Product of count of set bits present in binary representations of elements in an array
Last Updated :
20 May, 2021
Given an array arr[] consisting of N integers, the task is to find the product of the count of set bits in the binary representation of every array element.
Examples:
Input: arr[] = {3, 2, 4, 1, 5}
Output: 4
Explanation:
Binary representation of the array elements are {3, 2, 4, 1, 5} are {“11”, “10”, “100”, “1”, “101”} respectively.
Therefore, the product of count of set bits = (2 * 1 * 1 * 1 * 2) = 4.
Input: arr[] = {10, 11, 12}
Output: 12
Approach: The given problem can be solved by counting the total bits in the binary representation of every array element.
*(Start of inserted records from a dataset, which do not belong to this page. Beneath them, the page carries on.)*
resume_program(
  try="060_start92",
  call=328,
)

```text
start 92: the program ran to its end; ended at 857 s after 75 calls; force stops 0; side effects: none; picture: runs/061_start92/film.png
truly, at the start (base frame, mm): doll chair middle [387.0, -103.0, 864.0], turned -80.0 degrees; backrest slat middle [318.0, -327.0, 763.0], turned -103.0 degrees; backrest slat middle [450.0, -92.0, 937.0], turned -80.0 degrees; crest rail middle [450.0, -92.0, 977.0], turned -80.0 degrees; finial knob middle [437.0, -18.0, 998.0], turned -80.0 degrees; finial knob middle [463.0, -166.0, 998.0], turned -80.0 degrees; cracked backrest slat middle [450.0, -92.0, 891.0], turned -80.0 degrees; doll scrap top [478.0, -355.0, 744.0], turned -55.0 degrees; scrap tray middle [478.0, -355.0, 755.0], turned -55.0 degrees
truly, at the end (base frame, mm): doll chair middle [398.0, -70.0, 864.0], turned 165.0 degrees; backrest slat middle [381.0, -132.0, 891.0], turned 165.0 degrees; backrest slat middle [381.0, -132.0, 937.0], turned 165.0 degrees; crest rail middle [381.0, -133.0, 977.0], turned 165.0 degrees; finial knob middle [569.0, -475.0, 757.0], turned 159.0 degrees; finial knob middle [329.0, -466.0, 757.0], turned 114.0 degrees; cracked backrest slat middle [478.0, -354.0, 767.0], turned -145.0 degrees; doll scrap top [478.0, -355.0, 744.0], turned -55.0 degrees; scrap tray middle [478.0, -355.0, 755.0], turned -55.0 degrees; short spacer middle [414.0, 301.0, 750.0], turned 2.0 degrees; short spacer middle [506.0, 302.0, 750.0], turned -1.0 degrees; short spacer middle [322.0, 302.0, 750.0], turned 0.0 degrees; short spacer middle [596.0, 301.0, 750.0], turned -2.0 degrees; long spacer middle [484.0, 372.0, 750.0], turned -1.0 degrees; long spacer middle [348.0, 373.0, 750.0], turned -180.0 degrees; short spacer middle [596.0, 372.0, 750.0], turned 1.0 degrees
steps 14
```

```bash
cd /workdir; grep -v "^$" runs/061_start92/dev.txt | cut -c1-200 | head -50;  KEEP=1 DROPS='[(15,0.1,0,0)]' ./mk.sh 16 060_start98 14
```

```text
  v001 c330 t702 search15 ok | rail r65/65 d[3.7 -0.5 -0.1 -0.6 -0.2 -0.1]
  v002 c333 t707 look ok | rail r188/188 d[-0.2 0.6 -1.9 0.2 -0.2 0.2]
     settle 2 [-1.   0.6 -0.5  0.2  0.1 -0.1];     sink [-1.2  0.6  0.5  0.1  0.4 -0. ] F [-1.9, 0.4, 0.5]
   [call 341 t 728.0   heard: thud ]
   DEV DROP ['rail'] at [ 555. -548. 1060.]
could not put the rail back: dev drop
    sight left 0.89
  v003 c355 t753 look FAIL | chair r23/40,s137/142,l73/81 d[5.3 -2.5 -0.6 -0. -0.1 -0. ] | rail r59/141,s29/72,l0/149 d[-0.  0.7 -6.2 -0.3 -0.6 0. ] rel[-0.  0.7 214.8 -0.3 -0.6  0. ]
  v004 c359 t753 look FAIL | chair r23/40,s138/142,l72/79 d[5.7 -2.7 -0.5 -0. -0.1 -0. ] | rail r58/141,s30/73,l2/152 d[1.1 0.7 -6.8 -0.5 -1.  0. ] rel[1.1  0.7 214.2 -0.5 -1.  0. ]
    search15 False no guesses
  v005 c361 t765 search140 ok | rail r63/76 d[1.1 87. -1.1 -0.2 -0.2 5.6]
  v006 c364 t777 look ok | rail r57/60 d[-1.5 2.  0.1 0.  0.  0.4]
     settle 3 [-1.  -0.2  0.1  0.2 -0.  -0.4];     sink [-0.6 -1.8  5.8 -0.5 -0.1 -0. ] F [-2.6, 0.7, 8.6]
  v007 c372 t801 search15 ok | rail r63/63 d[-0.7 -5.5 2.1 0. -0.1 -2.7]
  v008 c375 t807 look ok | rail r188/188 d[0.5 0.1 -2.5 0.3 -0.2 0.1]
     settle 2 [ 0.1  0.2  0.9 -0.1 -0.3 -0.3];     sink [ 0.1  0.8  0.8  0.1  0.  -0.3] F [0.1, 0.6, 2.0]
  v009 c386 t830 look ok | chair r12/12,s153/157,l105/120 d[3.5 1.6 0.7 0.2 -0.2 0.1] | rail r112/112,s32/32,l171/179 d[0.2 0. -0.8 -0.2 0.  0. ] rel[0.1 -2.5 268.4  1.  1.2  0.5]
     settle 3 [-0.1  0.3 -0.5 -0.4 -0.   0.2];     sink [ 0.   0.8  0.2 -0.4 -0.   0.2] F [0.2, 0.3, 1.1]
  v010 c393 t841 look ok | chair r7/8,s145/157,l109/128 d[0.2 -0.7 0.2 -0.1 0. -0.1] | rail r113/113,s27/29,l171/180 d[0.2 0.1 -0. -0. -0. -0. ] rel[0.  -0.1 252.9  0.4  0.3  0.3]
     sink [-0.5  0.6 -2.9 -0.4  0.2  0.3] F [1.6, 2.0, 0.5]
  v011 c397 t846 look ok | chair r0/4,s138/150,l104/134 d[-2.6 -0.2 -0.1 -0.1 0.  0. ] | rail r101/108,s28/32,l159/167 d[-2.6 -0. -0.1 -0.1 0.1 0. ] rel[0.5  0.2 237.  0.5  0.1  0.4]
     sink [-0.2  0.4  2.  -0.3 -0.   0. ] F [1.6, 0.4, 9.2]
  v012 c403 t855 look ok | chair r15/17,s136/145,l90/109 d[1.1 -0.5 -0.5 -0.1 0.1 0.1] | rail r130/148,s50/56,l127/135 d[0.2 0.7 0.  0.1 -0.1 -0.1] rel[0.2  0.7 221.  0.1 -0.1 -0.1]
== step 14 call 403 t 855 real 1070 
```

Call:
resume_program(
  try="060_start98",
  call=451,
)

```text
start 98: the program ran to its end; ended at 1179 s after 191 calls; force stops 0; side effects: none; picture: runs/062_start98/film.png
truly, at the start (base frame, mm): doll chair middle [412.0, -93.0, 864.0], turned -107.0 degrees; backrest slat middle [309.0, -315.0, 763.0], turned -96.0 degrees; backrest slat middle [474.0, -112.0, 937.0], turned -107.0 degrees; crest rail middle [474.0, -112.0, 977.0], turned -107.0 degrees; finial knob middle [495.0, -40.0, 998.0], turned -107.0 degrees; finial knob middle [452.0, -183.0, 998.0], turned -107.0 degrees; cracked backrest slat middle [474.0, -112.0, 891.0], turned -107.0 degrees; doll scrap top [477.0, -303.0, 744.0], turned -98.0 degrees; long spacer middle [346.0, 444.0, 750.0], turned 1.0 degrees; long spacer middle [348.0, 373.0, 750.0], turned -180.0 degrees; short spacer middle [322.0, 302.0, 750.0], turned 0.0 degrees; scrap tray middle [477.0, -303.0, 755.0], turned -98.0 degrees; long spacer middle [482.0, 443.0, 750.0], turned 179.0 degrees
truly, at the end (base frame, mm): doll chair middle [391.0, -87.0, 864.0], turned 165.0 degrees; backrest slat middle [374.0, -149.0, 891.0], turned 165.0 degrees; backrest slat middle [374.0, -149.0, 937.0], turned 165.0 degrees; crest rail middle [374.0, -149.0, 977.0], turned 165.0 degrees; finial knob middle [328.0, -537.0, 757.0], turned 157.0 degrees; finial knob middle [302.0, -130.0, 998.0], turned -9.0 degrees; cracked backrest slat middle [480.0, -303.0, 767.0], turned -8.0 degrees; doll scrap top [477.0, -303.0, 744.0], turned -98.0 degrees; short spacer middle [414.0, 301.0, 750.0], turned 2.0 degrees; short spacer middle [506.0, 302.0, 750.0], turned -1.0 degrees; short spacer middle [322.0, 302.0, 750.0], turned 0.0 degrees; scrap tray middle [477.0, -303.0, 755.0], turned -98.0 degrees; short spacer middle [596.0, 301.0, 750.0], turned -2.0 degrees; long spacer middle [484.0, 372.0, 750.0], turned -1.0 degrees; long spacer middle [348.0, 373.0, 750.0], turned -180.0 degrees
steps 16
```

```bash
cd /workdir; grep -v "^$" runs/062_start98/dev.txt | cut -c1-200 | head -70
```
Follow the steps below to solve the problem:
- Initialize a variable, say product, to store the resultant product.
- Traverse the given array arr[] and perform the following steps:
- After completing the above steps, print the value of the product as the result.
Below is the implementation of the above approach:
C++
#include <bits/stdc++.h>
using namespace std;
int countbits(int n)
{
int count = 0;
while (n != 0) {
if (n & 1)
count++;
n = n / 2;
}
return count;
}
int BitProduct(int arr[], int N)
{
int product = 1;
for (int i = 0; i < N; i++) {
int bits = countbits(arr[i]);
product *= bits;
}
return product;
}
int main()
{
int arr[] = { 3, 2, 4, 1, 5 };
int N = sizeof(arr) / sizeof(arr[0]);
cout << BitProduct(arr, N);
return 0;
}
|
Java
import java.io.*;
import java.lang.*;
import java.util.*;
public class GFG {
static int countbits(int n)
{
int count = 0;
while (n != 0) {
if ((n & 1) != 0)
count++;
n = n / 2;
}
return count;
}
static int BitProduct(int arr[], int N)
{
int product = 1;
for (int i = 0; i < N; i++) {
int bits = countbits(arr[i]);
product *= bits;
}
return product;
}
public static void main(String[] args)
{
int arr[] = { 3, 2, 4, 1, 5 };
int N = arr.length;
System.out.print(BitProduct(arr, N));
}
}
|
Python3
def countbits(n):
count = 0
while (n != 0):
if (n & 1):
count += 1
n = n // 2
return count
def BitProduct(arr, N):
product = 1
for i in range(N):
bits = countbits(arr[i])
product *= bits
return product
if __name__ == '__main__':
arr = [3, 2, 4, 1, 5]
N = len(arr)
print(BitProduct(arr, N))
|
C#
using System;
public class GFG {
static int countbits(int n)
{
int count = 0;
while (n != 0) {
if ((n & 1) != 0)
count++;
n = n / 2;
}
return count;
}
static int BitProduct(int[] arr, int N)
{
int product = 1;
for (int i = 0; i < N; i++) {
int bits = countbits(arr[i]);
product *= bits;
}
return product;
}
public static void Main(string[] args)
{
int[] arr = { 3, 2, 4, 1, 5 };
int N = arr.Length;
Console.Write(BitProduct(arr, N));
}
}
|
Javascript
<script>
function countbits( n)
{
let count = 0;
while (n != 0) {
if ((n & 1) != 0)
count++;
n = Math.floor(n / 2);
}
return count;
}
function BitProduct( arr, N)
{
let product = 1;
for (let i = 0; i < N; i++) {
let bits = countbits(arr[i]);
product *= bits;
}
return product;
}
let arr = [ 3, 2, 4, 1, 5 ];
let N = arr.length;
document.write(BitProduct(arr, N));
</script>
|
Time Complexity: O(N * log M), M is the maximum element of the array.
Auxiliary Space: O(1)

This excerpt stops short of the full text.